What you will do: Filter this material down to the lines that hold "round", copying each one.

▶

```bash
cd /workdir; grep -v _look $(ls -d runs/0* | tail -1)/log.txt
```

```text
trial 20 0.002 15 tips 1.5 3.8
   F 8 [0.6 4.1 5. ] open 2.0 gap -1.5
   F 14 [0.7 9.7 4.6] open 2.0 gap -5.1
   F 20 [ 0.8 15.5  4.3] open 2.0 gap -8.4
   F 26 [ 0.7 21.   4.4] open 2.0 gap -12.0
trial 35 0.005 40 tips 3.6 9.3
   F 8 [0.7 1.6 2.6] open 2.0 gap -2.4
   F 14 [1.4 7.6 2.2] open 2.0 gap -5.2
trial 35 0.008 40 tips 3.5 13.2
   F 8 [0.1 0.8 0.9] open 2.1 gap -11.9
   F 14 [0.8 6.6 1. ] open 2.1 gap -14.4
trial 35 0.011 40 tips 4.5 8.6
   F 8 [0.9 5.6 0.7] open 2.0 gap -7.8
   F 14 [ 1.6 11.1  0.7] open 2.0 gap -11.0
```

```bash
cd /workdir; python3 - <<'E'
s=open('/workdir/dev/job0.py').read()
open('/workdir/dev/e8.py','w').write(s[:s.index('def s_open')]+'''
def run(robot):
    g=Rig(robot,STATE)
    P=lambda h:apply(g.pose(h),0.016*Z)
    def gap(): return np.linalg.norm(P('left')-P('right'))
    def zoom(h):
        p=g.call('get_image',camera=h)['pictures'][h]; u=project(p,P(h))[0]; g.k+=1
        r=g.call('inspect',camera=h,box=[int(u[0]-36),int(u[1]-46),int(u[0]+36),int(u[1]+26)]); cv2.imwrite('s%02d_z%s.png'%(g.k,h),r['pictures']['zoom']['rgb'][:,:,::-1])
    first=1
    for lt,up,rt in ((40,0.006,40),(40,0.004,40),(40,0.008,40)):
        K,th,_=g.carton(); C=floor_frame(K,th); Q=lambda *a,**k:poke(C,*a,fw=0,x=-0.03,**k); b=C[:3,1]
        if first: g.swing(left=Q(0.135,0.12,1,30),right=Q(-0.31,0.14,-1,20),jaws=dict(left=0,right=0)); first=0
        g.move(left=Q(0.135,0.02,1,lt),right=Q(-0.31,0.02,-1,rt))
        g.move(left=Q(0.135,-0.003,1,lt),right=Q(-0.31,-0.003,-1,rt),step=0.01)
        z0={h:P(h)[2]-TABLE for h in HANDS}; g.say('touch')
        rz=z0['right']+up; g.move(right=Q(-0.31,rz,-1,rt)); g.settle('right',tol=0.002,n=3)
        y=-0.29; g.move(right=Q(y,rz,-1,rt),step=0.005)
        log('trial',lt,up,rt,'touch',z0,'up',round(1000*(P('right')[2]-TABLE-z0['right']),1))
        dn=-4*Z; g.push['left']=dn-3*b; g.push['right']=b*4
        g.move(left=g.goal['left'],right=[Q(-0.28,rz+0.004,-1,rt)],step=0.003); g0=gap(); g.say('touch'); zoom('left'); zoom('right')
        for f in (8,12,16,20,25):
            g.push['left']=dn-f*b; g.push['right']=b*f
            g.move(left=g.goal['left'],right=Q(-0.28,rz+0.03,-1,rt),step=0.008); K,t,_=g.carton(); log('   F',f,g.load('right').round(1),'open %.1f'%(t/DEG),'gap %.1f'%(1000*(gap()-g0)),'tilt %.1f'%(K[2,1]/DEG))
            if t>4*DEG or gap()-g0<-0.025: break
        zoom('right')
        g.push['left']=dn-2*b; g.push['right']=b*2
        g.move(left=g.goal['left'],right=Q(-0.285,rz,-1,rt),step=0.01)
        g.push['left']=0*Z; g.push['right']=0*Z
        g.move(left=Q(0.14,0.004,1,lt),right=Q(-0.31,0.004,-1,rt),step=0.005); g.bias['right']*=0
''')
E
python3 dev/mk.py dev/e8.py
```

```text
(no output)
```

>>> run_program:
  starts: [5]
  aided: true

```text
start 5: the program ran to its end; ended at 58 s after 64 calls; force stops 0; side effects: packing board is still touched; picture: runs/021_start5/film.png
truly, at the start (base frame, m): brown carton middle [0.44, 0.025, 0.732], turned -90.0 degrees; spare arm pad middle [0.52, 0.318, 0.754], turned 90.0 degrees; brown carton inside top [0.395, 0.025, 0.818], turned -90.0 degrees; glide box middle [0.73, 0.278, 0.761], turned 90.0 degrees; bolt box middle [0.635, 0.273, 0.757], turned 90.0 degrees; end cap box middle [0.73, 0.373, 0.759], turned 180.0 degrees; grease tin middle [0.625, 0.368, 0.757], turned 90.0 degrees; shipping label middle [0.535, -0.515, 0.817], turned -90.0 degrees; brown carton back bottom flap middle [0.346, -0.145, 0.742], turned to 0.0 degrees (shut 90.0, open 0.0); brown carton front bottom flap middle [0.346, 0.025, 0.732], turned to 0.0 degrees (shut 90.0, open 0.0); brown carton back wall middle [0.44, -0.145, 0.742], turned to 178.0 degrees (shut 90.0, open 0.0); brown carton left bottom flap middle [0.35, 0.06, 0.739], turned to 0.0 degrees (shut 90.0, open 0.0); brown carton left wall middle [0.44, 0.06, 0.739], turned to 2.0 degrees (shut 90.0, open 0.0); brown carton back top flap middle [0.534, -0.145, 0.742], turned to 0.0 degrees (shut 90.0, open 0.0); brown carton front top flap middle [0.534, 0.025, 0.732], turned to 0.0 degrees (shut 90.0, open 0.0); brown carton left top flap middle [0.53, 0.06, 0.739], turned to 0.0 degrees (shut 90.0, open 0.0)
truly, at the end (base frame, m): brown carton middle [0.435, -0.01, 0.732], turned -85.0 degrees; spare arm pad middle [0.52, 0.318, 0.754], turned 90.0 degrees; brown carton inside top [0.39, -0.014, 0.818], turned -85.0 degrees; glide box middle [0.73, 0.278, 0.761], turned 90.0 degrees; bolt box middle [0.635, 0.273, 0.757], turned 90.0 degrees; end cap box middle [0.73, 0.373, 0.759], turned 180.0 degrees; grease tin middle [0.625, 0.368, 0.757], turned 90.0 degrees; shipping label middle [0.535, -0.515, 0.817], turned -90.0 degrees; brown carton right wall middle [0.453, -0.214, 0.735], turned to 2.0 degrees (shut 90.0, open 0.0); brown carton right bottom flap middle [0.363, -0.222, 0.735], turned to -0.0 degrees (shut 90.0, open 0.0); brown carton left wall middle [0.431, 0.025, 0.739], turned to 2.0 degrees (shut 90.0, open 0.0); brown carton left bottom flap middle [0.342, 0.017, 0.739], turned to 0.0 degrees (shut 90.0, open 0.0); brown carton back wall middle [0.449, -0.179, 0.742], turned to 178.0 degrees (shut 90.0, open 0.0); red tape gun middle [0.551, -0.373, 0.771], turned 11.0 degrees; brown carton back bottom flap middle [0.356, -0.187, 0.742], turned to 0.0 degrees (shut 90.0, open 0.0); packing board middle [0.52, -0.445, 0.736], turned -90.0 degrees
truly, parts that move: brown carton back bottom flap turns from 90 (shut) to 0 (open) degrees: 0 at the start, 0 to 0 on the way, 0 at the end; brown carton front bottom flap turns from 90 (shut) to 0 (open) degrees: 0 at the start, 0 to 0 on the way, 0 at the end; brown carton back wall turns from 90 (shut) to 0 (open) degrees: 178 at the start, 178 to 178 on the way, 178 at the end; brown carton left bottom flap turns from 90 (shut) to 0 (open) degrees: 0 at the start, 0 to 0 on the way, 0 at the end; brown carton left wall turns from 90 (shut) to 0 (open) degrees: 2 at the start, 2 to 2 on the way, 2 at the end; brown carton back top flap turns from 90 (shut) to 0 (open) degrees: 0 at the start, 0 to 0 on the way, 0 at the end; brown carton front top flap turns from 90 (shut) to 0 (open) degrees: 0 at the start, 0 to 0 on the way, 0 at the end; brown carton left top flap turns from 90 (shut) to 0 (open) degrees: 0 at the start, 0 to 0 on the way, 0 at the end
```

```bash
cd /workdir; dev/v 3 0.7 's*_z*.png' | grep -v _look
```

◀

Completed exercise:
        log('trial',lt,up,rt,'touch',z0,'up',round(1000*(P('right')[2]-TABLE-z0['right']),1))
            g.move(left=g.goal['left'],right=Q(-0.28,rz+0.03,-1,rt),step=0.008); K,t,_=g.carton(); log('   F',f,g.load('right').round(1),'open %.1f'%(t/DEG),'gap %.1f'%(1000*(gap()-g0)),'tilt %.1f'%(K[2,1]/DEG))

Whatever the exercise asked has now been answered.